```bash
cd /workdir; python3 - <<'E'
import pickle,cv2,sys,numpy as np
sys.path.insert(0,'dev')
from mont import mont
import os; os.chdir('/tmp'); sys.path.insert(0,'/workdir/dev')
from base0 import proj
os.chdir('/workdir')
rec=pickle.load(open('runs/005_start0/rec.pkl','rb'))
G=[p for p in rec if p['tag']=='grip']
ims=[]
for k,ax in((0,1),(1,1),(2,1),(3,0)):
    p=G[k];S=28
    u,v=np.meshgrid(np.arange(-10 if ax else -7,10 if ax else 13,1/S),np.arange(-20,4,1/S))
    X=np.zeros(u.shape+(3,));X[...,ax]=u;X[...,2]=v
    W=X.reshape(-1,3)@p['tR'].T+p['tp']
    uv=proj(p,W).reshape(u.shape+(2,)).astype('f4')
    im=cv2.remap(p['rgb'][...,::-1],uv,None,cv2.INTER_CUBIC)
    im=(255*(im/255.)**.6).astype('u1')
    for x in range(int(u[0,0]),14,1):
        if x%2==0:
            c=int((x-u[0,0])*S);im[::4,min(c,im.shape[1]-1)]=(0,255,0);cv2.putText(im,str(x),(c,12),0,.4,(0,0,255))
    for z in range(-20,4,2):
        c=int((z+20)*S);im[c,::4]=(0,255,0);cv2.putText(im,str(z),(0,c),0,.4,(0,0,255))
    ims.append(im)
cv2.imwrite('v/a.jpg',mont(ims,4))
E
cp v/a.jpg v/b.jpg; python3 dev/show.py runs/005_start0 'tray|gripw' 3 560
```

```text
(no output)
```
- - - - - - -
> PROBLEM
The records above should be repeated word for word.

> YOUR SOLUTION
```bash
cd /workdir; python3 - <<'E'
import pickle,cv2,sys,numpy as np
sys.path.insert(0,'dev')
from mont import mont
import os; os.chdir('/tmp'); sys.path.insert(0,'/workdir/dev')
from base0 import proj
os.chdir('/workdir')
rec=pickle.load(open('runs/005_start0/rec.pkl','rb'))
G=[p for p in rec if p['tag']=='grip']
ims=[]
for k,ax in((0,1),(1,1),(2,1),(3,0)):
    p=G[k];S=28
    u,v=np.meshgrid(np.arange(-10 if ax else -7,10 if ax else 13,1/S),np.arange(-20,4,1/S))
    X=np.zeros(u.shape+(3,));X[...,ax]=u;X[...,2]=v
    W=X.reshape(-1,3)@p['tR'].T+p['tp']
    uv=proj(p,W).reshape(u.shape+(2,)).astype('f4')
    im=cv2.remap(p['rgb'][...,::-1],uv,None,cv2.INTER_CUBIC)
    im=(255*(im/255.)**.6).astype('u1')
    for x in range(int(u[0,0]),14,1):
        if x%2==0:
            c=int((x-u[0,0])*S);im[::4,min(c,im.shape[1]-1)]=(0,255,0);cv2.putText(im,str(x),(c,12),0,.4,(0,0,255))
    for z in range(-20,4,2):
        c=int((z+20)*S);im[c,::4]=(0,255,0);cv2.putText(im,str(z),(0,c),0,.4,(0,0,255))
    ims.append(im)
cv2.imwrite('v/a.jpg',mont(ims,4))
E
cp v/a.jpg v/b.jpg; python3 dev/show.py runs/005_start0 'tray|gripw' 3 560
```

```text
(no output)
```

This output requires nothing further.